Combined fiscal and monetary response kept financial fragmentation in check during pandemic; Resilient financial integration vital for euro area economy and financial sector; EU equity markets need further promotion to finance green and digital transformations
The financial fragmentation in the euro area that occurred at the
start of the coronavirus (COVID-19) pandemic was reversed relatively
quickly, the European Central Bank (ECB)’s latest report on Financial Integration and Structure in the Euro Area
shows. Once pre-pandemic levels of integration were regained, financial
integration increased further and remained resilient to pressure from
further waves of infections. The most influential policy interventions
that initially kept fragmentation contained, and then brought
integration back to pre-pandemic levels, were the series of ECB monetary
policy measures and the European Union (EU) agreement on a sizeable
coronavirus recovery fund.
The biennial ECB Financial Integration
and Structure in the Euro Area report focuses on financial integration,
changes in financial structure and the process of financial development
and modernisation. It also discusses selected financial sector policies,
notably those related to the European banking union and capital markets
union. In this way, the report contributes to the debate on how
European Economic and Monetary Union can be deepened.
Thanks to
decisive policy responses, financing of euro area firms and households
held up during the pandemic, although this required a significant
increase in public debt. In addition to fiscal support and guarantees,
another factor that helped non-financial corporations to stabilise was a
rapid shift in their financing mix towards bank credit lines and
corporate debt issuance, which was also facilitated by monetary policy
measures. The rise in non-bank financial intermediation continued, with
especially strong growth in investment funds, most notably in equity
funds.
The coronavirus crisis substantially restricted private
consumption risk sharing across euro area countries, consequently
limiting one of the benefits of financial integration and development.
The major fiscal initiatives at the EU level, such as the
NextGenerationEU recovery programme and the three safety nets for
businesses, jobs and workers, were key to ensuring risk sharing among
member countries and compensating for hampered private financial
channels.
The NextGenerationEU programme provides a unique
historical opportunity to bring private risk capital markets in the euro
area and EU to levels similar to those in other major economies.
Enhanced private forces would have to join public ones to ensure
sufficient innovation and prepare the ground for financing the green,
digital and other technological transformations. The coronavirus
pandemic and recent geopolitical events have further underlined the need
to accelerate the EU’s green and digital “twin transition”.

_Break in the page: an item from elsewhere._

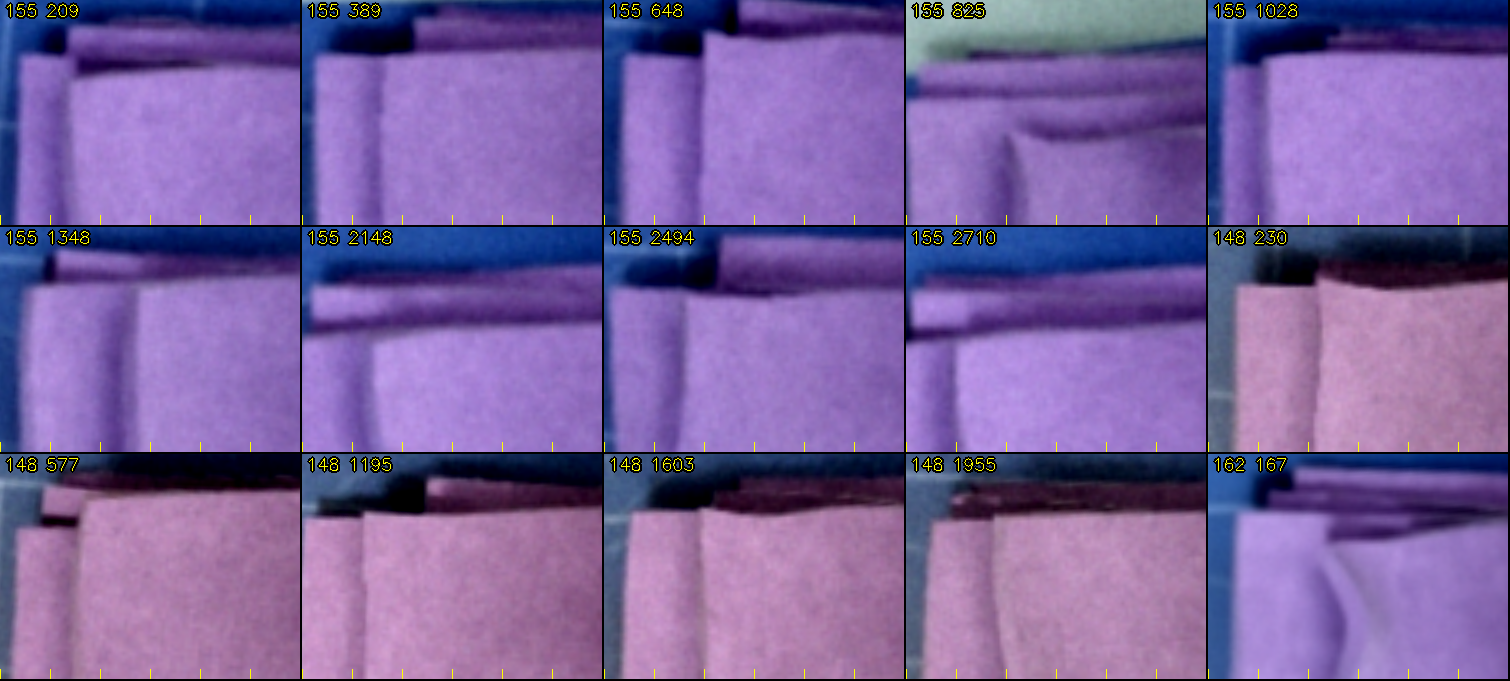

Completing the banking union and making material progress with the capital markets union remain important.
Implementation
of the 2020 capital markets union action plan – in particular the
digital European Single Access Point and the reviews of EU public
listing rules and of fund and insurance regulations – could produce
tangible progress in the development and integration of European public
and private equity markets. This is because the plan’s implementation is
an important contribution to enabling the large technological
transformations that are needed. The path of making insolvency
frameworks more efficient and harmonised across member countries also
needs to be continued. Even more effort will be necessary to build a
vibrant EU equity ecosystem – for example, to facilitate the scale-up
phase of successful companies.
Debt issuance procedures also need
to be further integrated and harmonised to reduce costs and allow
investors to better diversify across EU countries. As domestic and
cross-border bank consolidation could help address structurally low
profitability and fragmentation in retail credit markets, removing
remaining regulatory obstacles should be considered.
A statistical (online) annex has been released alongside this report. Since March 2020, the ECB has released, on a biannual basis, a streamlined set of indicators covering both financial integration and financial structure.